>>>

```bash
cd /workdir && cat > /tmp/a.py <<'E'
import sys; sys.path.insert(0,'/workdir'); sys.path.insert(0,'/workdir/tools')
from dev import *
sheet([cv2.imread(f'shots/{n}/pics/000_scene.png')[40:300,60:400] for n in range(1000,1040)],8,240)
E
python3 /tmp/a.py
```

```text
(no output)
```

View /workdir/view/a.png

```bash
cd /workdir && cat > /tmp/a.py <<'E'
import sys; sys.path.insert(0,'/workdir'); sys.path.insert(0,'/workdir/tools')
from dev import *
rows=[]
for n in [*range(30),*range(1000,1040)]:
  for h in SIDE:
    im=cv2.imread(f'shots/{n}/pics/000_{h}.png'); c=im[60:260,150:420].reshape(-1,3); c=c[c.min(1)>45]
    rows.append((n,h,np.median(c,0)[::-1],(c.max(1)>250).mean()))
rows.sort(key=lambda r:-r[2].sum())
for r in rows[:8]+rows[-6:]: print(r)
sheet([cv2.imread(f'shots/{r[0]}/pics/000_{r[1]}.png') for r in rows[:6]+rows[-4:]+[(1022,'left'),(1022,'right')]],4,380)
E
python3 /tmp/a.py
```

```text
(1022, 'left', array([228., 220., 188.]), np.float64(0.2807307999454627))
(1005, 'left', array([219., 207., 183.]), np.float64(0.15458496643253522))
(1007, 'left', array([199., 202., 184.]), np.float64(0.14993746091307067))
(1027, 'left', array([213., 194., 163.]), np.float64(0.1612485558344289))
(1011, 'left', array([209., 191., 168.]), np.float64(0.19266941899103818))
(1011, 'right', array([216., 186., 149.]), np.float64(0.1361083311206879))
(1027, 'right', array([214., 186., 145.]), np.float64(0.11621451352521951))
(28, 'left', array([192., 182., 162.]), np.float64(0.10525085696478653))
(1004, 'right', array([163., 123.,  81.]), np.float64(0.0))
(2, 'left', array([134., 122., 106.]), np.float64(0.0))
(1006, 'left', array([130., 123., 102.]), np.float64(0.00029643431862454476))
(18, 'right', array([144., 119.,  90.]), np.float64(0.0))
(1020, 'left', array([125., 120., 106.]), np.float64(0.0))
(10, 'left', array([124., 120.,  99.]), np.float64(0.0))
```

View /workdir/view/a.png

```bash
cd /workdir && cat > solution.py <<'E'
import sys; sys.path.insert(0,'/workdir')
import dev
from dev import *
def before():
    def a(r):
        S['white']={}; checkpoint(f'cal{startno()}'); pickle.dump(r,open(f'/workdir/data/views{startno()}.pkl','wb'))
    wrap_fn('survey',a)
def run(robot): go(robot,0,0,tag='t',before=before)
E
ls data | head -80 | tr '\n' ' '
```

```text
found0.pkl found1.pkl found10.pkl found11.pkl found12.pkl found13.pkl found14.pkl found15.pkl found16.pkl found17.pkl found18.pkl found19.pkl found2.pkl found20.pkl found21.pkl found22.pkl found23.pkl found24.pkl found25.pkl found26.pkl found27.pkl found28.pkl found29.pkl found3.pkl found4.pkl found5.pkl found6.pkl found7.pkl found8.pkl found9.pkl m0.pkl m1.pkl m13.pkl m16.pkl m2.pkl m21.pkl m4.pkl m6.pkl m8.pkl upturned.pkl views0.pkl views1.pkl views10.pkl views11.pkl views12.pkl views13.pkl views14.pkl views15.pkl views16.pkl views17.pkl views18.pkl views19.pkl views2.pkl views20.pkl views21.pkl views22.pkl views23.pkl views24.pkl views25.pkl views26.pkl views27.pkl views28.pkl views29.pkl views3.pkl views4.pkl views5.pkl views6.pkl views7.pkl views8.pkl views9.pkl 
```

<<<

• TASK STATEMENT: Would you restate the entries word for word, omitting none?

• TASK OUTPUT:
```bash
cd /workdir && cat > /tmp/a.py <<'E'
import sys; sys.path.insert(0,'/workdir'); sys.path.insert(0,'/workdir/tools')
from dev import *
sheet([cv2.imread(f'shots/{n}/pics/000_scene.png')[40:300,60:400] for n in range(1000,1040)],8,240)
E
python3 /tmp/a.py
```

```text
(no output)
```

View /workdir/view/a.png

```bash
cd /workdir && cat > /tmp/a.py <<'E'
import sys; sys.path.insert(0,'/workdir'); sys.path.insert(0,'/workdir/tools')
from dev import *
rows=[]
for n in [*range(30),*range(1000,1040)]:
  for h in SIDE:
    im=cv2.imread(f'shots/{n}/pics/000_{h}.png'); c=im[60:260,150:420].reshape(-1,3); c=c[c.min(1)>45]
    rows.append((n,h,np.median(c,0)[::-1],(c.max(1)>250).mean()))
rows.sort(key=lambda r:-r[2].sum())
for r in rows[:8]+rows[-6:]: print(r)
sheet([cv2.imread(f'shots/{r[0]}/pics/000_{r[1]}.png') for r in rows[:6]+rows[-4:]+[(1022,'left'),(1022,'right')]],4,380)
E
python3 /tmp/a.py
```

```text
(1022, 'left', array([228., 220., 188.]), np.float64(0.2807307999454627))
(1005, 'left', array([219., 207., 183.]), np.float64(0.15458496643253522))
(1007, 'left', array([199., 202., 184.]), np.float64(0.14993746091307067))
(1027, 'left', array([213., 194., 163.]), np.float64(0.1612485558344289))
(1011, 'left', array([209., 191., 168.]), np.float64(0.19266941899103818))
(1011, 'right', array([216., 186., 149.]), np.float64(0.1361083311206879))
(1027, 'right', array([214., 186., 145.]), np.float64(0.11621451352521951))
(28, 'left', array([192., 182., 162.]), np.float64(0.10525085696478653))
(1004, 'right', array([163., 123.,  81.]), np.float64(0.0))
(2, 'left', array([134., 122., 106.]), np.float64(0.0))
(1006, 'left', array([130., 123., 102.]), np.float64(0.00029643431862454476))
(18, 'right', array([144., 119.,  90.]), np.float64(0.0))
(1020, 'left', array([125., 120., 106.]), np.float64(0.0))
(10, 'left', array([124., 120.,  99.]), np.float64(0.0))
```

View /workdir/view/a.png

```bash
cd /workdir && cat > solution.py <<'E'
import sys; sys.path.insert(0,'/workdir')
import dev
from dev import *
def before():
    def a(r):
        S['white']={}; checkpoint(f'cal{startno()}'); pickle.dump(r,open(f'/workdir/data/views{startno()}.pkl','wb'))
    wrap_fn('survey',a)
def run(robot): go(robot,0,0,tag='t',before=before)
E
ls data | head -80 | tr '\n' ' '
```

```text
found0.pkl found1.pkl found10.pkl found11.pkl found12.pkl found13.pkl found14.pkl found15.pkl found16.pkl found17.pkl found18.pkl found19.pkl found2.pkl found20.pkl found21.pkl found22.pkl found23.pkl found24.pkl found25.pkl found26.pkl found27.pkl found28.pkl found29.pkl found3.pkl found4.pkl found5.pkl found6.pkl found7.pkl found8.pkl found9.pkl m0.pkl m1.pkl m13.pkl m16.pkl m2.pkl m21.pkl m4.pkl m6.pkl m8.pkl upturned.pkl views0.pkl views1.pkl views10.pkl views11.pkl views12.pkl views13.pkl views14.pkl views15.pkl views16.pkl views17.pkl views18.pkl views19.pkl views2.pkl views20.pkl views21.pkl views22.pkl views23.pkl views24.pkl views25.pkl views26.pkl views27.pkl views28.pkl views29.pkl views3.pkl views4.pkl views5.pkl views6.pkl views7.pkl views8.pkl views9.pkl 
```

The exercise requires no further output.